Talking at cross-purposes
Following her recent re-election, the independent MSP Margo MacDonald has announced that she plans to re-introduce her Bill to legalise assisted dying. In the first vote on this bill at the end of 2010, MacDonald failed to gain the support of other MSPs and lost by 85 votes to 16. Following the Swiss referendum earlier this month in which 85 per cent of Zurich residents voted not to outlaw assisted suicide and 78 per cent voted to continue to allow ‘suicide tourism’ (foreign nationals travelling to Switzerland to obtain assistance in committing suicide), MacDonald has highlighted her intention to put the Bill forward a second time.
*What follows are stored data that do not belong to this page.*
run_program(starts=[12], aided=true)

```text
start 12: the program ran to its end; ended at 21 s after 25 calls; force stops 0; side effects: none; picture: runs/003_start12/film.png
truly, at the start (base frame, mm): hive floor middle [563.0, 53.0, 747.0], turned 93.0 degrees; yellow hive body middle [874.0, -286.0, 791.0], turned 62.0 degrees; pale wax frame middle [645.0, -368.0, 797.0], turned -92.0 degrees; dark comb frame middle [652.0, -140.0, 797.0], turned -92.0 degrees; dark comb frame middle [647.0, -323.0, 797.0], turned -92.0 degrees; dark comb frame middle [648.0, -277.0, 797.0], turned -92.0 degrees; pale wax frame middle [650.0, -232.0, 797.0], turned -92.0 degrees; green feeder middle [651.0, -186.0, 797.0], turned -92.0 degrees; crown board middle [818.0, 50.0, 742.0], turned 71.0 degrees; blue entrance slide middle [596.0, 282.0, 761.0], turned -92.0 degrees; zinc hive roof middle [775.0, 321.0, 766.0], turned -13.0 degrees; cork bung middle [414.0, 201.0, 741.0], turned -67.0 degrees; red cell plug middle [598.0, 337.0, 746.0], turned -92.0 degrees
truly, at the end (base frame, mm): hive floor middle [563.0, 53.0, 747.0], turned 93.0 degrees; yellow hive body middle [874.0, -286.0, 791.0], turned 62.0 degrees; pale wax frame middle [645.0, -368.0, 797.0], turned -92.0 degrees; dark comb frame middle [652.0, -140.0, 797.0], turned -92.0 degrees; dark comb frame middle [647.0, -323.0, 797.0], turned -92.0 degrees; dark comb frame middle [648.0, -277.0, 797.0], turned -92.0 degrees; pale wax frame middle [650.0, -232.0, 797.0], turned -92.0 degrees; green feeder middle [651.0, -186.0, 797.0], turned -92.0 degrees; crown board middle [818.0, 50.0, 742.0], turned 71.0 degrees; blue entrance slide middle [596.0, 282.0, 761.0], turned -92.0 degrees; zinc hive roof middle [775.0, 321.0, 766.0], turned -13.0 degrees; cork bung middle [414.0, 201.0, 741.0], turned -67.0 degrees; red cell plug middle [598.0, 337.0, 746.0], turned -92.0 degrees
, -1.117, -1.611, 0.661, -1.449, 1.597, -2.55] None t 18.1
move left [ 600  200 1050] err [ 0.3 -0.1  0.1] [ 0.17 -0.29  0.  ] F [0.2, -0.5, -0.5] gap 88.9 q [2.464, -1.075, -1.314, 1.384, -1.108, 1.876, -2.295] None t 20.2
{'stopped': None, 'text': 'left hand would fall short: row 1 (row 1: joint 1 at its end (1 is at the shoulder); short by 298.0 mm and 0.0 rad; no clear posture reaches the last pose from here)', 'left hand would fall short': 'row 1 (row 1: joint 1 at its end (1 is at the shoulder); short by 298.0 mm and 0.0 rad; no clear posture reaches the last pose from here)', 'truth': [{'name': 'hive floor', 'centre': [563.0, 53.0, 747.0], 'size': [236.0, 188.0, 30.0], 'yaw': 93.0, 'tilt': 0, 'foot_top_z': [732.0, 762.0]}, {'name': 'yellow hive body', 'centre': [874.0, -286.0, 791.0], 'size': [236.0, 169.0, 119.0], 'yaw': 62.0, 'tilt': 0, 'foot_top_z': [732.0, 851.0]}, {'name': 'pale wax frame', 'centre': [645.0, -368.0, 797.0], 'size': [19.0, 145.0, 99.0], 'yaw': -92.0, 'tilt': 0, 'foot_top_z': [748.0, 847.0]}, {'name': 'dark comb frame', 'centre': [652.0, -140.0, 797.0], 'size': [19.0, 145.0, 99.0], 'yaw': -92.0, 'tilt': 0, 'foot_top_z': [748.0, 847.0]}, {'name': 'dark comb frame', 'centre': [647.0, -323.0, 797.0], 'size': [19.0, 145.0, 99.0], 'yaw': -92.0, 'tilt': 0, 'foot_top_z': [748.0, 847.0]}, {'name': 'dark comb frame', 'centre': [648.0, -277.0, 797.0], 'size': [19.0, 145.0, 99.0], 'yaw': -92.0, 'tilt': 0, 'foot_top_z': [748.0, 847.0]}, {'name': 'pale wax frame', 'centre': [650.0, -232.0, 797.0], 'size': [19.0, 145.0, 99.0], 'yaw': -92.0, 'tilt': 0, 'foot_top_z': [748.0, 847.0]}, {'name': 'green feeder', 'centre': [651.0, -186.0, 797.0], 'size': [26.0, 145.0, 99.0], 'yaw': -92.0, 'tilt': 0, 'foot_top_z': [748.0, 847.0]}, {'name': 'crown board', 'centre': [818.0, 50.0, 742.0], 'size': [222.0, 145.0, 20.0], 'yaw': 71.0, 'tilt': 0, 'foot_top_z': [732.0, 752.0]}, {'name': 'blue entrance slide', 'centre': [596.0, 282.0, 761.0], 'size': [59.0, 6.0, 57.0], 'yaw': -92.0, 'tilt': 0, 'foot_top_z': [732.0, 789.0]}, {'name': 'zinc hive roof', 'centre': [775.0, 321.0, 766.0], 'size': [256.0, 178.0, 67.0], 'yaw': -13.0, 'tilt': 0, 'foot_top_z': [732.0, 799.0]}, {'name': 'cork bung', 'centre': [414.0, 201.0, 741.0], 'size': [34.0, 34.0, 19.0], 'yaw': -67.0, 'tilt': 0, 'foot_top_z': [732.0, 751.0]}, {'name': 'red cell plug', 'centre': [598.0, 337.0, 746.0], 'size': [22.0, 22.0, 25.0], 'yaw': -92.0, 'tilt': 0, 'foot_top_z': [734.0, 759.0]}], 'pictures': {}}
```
She argues that as long as the option of seeking assistance in Switzerland continues to exist for British people, British politicians will attempt to ‘dodge the dilemma’ on assisted dying.
It is not yet clear what changes Macdonald will make to the ‘End of Life Assistance’ Bill before it is re-introduced. The Scottish Parliamentary Committee that reviewed the Bill in 2010 highlighted a number of concerns about the ambiguous wording of the previous Bill. Some of their most notable concerns included:
1) There was no clear definition of what ‘end of life assistance’ referred to. The definition provided ‘including the provision or administration of appropriate means, to enable a person to die with dignity and a minimum of distress’ – could just as easily apply to normal palliative care. There was no clarity on whether the Bill proposed to legalise assisted suicide or voluntary euthanasia, or both.
2) Those eligible for assistance under the Bill’s terms included terminally ill people who ‘find life intolerable’ and people who are ‘permanently physically incapacitated to such an extent as not to be able to live independently and find life intolerable.’ The Committee found the wording of this second group ‘extraordinarily wide’ and pointed out that it poses ‘a number of equalities issues’ for disabled people.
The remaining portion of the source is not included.